From the Research
Quetiapine is not specifically recommended for HPPD (Hallucinogen Persisting Perception Disorder) and may potentially worsen anxiety or cause panic attacks in some individuals due to its complex effects on neurotransmitters. The use of quetiapine in anxiety disorders, such as generalized anxiety disorder, has been studied, and it has been found to be efficacious in reducing symptoms, but its tolerability is a concern, with common side effects including sedation and fatigue 1, 2. However, for HPPD, the evidence is not sufficient to support its use, and other alternatives may be more beneficial. Better alternatives for HPPD management include:
- lamotrigine (starting at 25mg daily, gradually increasing to 200-400mg daily), which has shown some benefit by modulating glutamate activity
- clonazepam (0.5-2mg daily), which can reduce visual symptoms and anxiety through GABA enhancement
- Selective serotonin reuptake inhibitors (SSRIs) like sertraline (50-200mg daily) may help with accompanying anxiety or depression, though some patients report mixed results Non-medication approaches are also important, including:
- avoiding all recreational drugs (including cannabis and alcohol)

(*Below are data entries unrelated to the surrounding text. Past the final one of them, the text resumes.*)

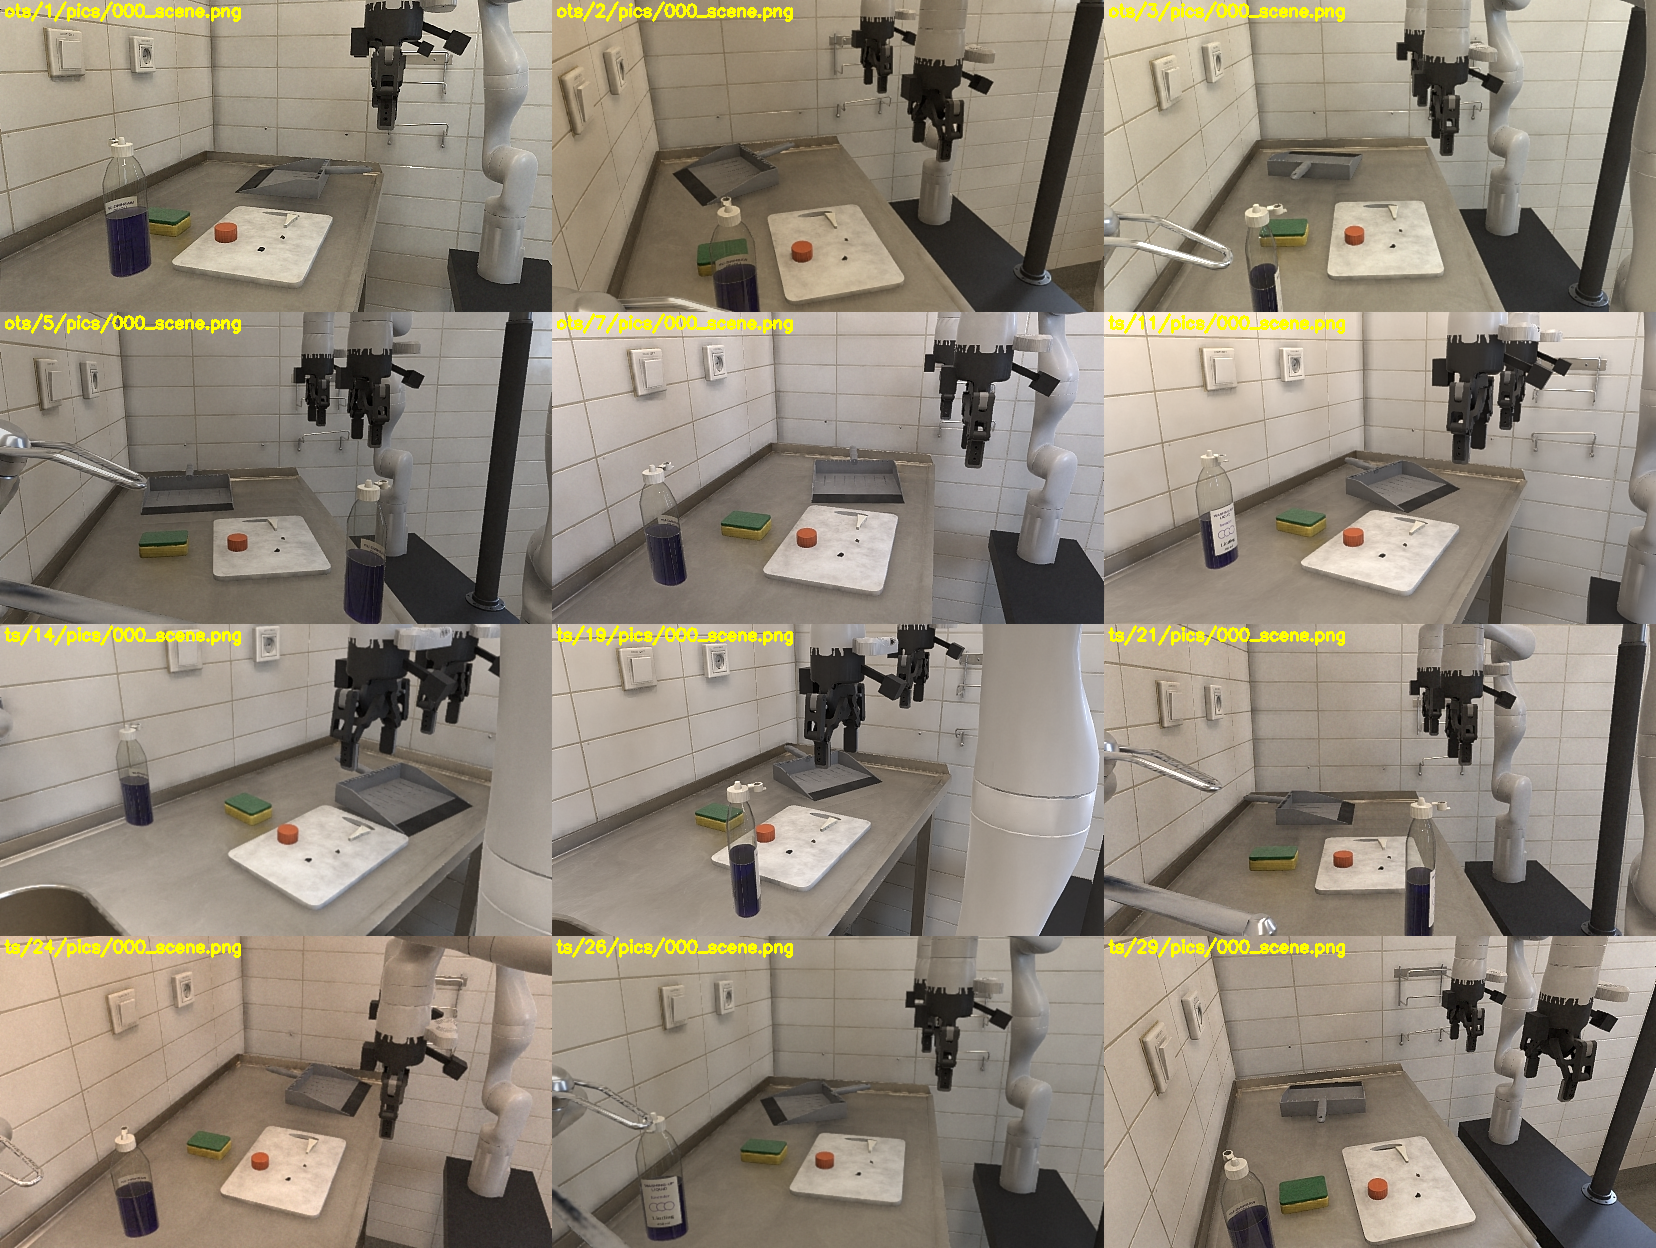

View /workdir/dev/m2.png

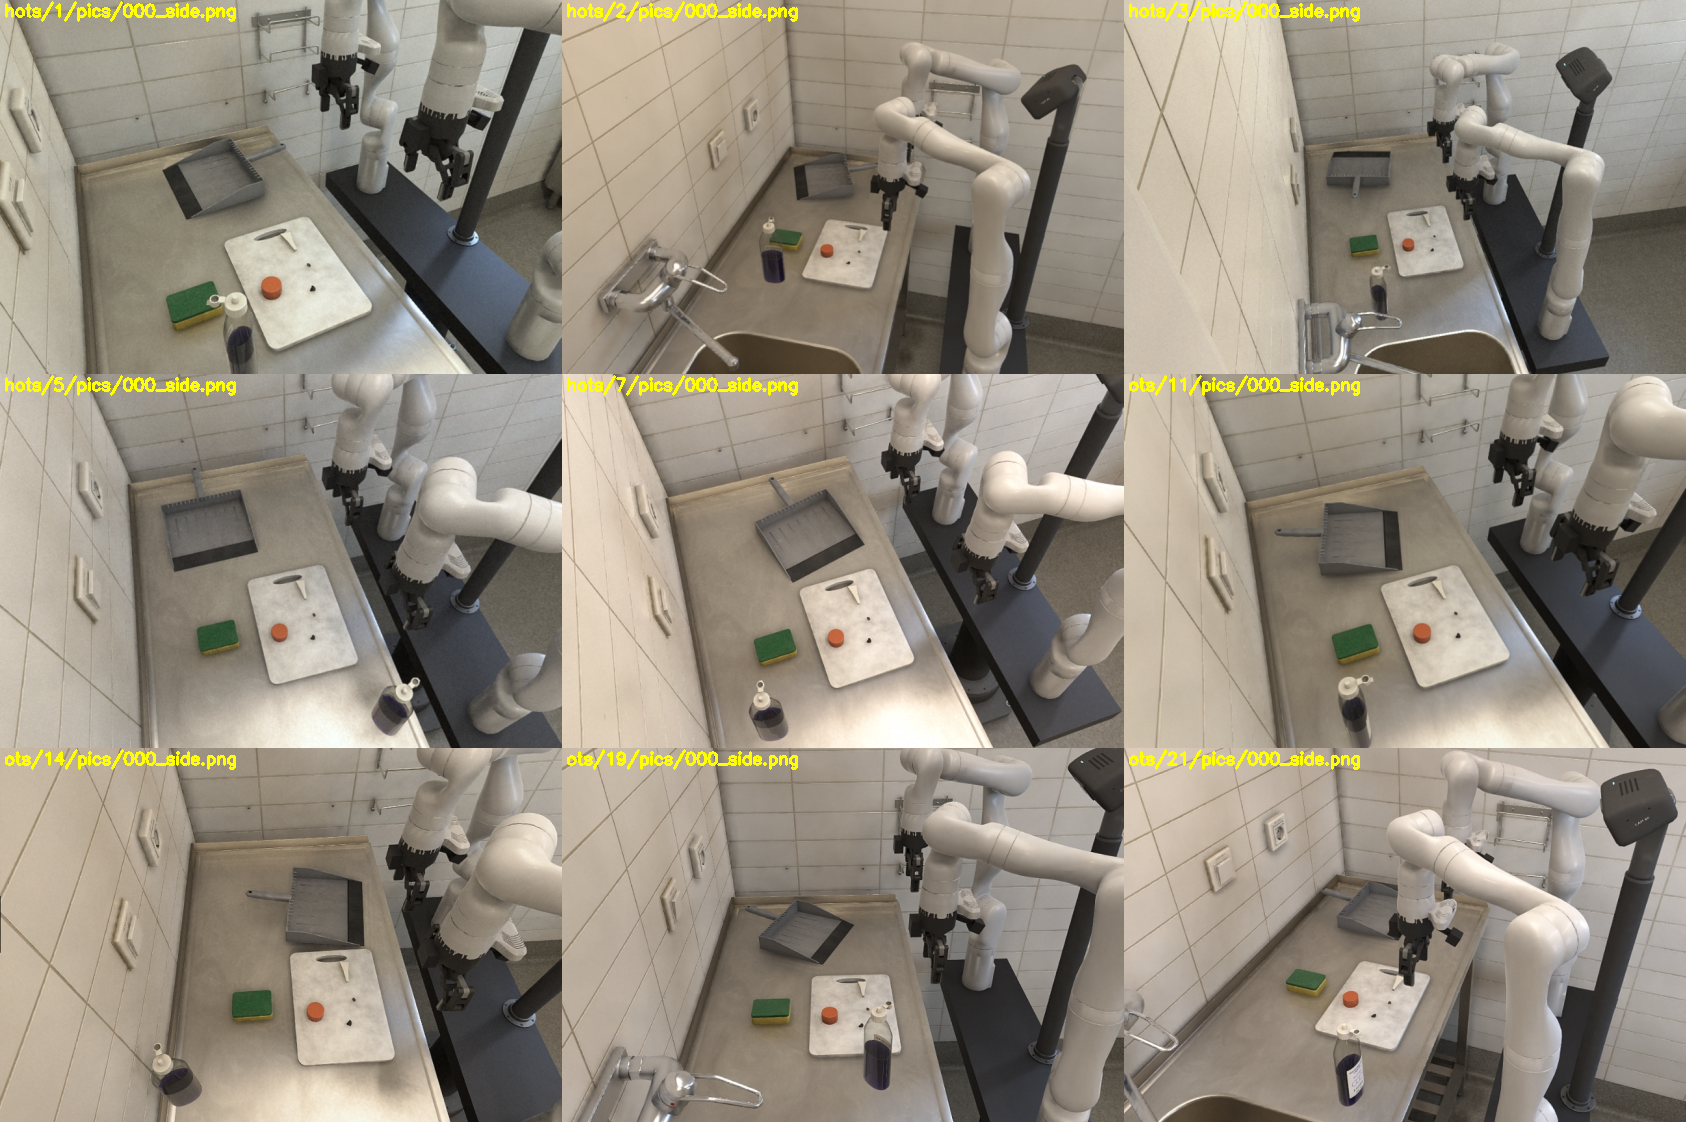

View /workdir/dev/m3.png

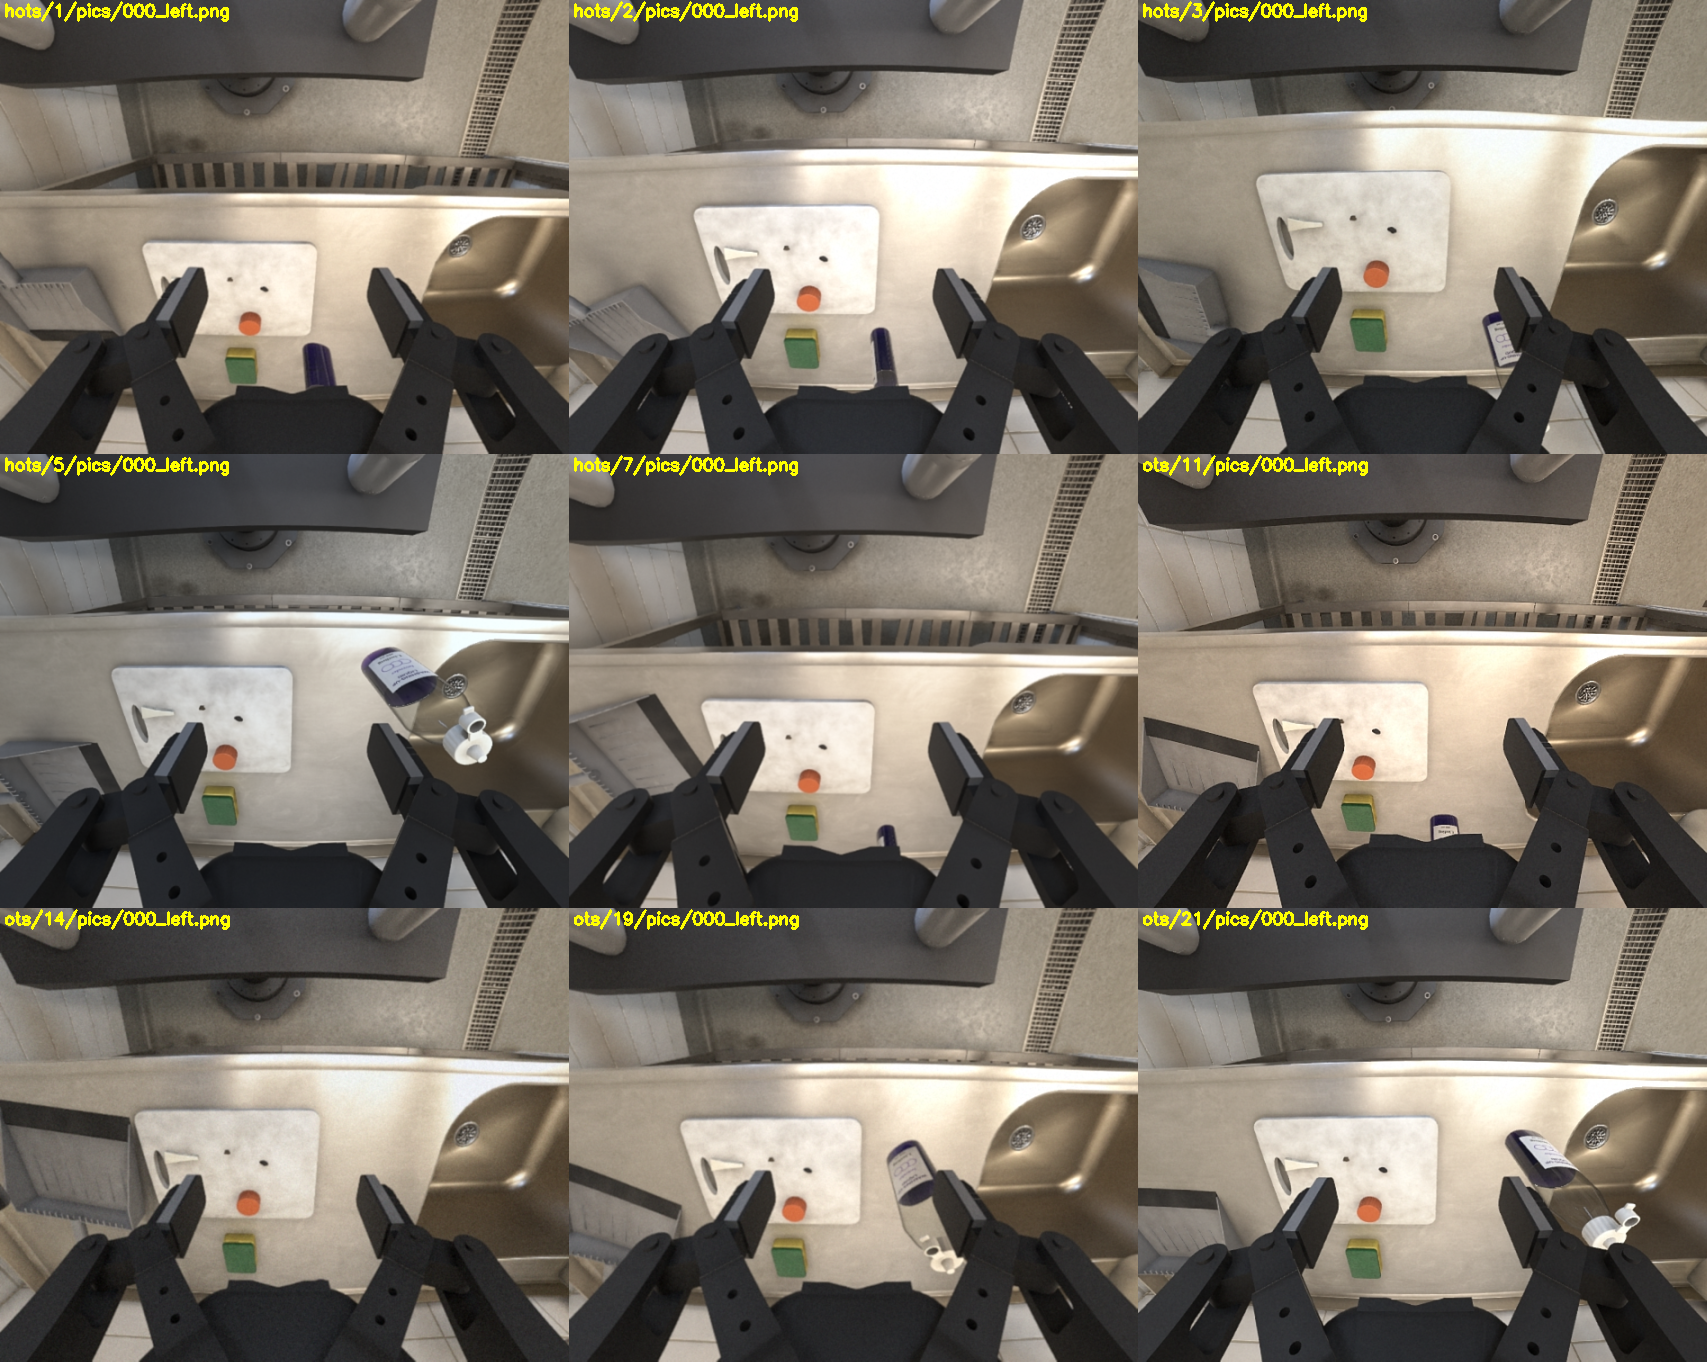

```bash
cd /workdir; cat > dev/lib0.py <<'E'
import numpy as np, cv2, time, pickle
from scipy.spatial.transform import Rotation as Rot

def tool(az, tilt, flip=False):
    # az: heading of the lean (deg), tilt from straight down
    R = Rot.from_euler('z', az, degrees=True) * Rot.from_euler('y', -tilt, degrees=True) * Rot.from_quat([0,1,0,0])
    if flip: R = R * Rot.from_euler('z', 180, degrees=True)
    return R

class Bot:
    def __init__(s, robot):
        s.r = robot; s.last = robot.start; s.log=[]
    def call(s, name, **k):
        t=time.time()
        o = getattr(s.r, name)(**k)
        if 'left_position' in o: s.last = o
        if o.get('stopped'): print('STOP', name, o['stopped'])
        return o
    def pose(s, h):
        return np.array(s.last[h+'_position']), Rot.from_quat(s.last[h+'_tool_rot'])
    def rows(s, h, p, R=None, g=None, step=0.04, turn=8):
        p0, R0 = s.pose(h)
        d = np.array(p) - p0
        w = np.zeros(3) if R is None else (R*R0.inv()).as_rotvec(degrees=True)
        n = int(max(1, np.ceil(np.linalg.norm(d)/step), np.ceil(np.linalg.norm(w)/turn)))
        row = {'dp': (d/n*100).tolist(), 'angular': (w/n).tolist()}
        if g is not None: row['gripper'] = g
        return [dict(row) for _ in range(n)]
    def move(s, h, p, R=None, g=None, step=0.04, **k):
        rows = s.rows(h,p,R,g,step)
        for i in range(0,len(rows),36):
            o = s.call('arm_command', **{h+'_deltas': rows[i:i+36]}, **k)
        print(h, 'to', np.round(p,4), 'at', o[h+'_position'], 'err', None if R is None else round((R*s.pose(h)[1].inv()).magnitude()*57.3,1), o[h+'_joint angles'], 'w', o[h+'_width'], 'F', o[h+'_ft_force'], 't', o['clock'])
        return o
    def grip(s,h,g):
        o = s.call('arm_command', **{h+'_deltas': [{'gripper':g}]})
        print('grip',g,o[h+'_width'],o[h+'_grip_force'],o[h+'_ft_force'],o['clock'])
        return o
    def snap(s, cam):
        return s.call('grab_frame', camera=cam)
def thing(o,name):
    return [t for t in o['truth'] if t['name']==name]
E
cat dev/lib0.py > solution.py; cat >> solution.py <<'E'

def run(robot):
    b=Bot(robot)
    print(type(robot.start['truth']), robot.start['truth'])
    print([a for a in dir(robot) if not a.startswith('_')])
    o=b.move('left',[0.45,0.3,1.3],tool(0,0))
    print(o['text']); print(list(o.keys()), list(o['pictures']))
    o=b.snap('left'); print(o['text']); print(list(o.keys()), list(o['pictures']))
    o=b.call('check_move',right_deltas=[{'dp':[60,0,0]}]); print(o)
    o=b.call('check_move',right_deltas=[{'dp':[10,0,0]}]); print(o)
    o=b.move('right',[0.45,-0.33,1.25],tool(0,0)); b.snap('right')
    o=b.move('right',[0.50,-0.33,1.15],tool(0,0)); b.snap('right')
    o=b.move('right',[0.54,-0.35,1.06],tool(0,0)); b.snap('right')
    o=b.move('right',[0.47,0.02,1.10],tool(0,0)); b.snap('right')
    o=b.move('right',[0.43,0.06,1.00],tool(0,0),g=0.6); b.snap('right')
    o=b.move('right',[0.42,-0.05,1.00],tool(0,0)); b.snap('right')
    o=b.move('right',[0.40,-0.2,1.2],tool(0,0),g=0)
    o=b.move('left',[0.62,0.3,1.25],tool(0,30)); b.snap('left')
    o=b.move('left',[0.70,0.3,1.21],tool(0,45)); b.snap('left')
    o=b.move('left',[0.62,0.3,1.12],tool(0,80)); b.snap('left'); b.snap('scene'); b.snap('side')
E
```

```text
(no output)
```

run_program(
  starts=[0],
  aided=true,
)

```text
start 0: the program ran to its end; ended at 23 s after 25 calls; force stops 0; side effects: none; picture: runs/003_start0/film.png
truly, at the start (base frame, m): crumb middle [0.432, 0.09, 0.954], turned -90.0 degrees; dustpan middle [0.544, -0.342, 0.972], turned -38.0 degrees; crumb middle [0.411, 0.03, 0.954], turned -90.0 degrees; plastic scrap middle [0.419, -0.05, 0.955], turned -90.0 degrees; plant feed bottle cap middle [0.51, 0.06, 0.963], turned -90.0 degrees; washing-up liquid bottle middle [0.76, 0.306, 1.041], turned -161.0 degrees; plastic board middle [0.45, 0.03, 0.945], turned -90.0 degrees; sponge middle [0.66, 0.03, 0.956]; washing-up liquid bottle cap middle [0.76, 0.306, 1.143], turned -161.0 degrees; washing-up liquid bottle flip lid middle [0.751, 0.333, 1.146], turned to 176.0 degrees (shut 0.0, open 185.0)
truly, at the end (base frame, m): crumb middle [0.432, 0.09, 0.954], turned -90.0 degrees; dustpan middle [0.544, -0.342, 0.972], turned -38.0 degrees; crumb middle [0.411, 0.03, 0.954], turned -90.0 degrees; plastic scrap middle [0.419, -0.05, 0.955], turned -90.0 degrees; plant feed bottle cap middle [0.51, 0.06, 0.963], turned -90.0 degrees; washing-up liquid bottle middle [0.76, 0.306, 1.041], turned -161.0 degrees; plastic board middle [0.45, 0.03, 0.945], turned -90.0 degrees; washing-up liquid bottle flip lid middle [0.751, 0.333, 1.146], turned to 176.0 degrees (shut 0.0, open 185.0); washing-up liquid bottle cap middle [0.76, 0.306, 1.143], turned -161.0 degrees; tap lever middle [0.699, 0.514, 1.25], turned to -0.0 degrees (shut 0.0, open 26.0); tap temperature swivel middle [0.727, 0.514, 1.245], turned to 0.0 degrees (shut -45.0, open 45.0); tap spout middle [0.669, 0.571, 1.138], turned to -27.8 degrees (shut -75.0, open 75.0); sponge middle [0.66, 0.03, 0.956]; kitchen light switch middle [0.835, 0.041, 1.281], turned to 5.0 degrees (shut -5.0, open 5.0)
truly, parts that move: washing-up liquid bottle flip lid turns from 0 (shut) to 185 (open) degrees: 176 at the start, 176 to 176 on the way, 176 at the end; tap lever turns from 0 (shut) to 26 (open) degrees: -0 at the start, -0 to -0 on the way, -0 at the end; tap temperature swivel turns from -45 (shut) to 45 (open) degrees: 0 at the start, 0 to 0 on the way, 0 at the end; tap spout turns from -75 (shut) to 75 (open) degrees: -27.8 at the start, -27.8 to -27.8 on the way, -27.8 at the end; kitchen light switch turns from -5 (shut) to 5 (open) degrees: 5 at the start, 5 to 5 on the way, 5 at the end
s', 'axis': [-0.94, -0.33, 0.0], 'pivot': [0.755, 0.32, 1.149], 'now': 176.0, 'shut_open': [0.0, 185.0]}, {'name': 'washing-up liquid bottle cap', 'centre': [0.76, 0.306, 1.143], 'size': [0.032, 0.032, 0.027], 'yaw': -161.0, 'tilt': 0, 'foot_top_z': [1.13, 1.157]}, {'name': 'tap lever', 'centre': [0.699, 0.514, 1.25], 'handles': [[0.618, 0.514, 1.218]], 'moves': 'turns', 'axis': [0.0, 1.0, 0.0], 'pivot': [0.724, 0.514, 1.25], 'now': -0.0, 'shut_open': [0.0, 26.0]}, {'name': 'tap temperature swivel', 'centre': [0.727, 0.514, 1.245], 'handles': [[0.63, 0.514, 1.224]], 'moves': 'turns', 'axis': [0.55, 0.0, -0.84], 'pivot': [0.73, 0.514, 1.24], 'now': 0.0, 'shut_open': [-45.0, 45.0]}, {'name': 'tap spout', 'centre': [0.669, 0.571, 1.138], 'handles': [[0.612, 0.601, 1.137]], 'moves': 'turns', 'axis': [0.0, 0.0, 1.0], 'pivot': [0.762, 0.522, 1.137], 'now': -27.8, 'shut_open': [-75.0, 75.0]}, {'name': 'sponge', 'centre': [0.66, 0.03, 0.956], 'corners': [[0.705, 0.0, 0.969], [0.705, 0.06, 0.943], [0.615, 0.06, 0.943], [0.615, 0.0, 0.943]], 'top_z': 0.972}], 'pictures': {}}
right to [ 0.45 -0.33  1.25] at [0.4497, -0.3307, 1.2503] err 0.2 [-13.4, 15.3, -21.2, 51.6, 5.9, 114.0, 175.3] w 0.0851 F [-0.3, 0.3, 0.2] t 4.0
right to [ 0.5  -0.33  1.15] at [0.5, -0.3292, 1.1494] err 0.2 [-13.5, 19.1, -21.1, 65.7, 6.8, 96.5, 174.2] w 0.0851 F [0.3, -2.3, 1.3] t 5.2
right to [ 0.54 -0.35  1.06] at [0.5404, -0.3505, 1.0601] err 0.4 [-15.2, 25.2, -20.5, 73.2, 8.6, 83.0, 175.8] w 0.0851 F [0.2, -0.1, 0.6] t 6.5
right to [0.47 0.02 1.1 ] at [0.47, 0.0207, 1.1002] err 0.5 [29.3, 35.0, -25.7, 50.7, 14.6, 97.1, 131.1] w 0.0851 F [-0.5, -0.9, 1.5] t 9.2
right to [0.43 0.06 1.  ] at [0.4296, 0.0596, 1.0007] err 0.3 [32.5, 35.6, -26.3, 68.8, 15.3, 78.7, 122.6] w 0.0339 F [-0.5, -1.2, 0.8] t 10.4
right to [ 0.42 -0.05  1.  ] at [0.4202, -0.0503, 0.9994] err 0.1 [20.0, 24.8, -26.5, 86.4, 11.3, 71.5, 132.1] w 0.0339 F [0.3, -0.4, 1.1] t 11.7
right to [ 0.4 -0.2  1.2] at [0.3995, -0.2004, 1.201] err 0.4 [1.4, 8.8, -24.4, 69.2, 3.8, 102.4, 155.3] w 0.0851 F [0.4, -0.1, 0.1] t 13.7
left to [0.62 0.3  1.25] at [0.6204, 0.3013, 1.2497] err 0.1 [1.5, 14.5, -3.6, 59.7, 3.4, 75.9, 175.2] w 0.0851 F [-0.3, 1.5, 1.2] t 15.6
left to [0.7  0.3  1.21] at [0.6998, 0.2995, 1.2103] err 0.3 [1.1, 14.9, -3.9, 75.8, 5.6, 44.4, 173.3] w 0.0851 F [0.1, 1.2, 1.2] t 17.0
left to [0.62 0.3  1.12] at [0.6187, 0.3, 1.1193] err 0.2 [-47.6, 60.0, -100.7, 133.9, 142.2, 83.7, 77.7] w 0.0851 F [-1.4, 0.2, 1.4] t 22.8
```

- practicing stress reduction techniques
- cognitive behavioral therapy to address anxiety related to symptoms Treatment for HPPD often requires individualized approaches, as response varies significantly between patients, and should always be supervised by a healthcare provider familiar with this condition. The most recent and highest quality study on the topic of atypical antipsychotics in anxiety disorders, including quetiapine, was published in 2014 2, and it highlights the need for careful consideration of the risks and benefits of these medications in the treatment of anxiety disorders.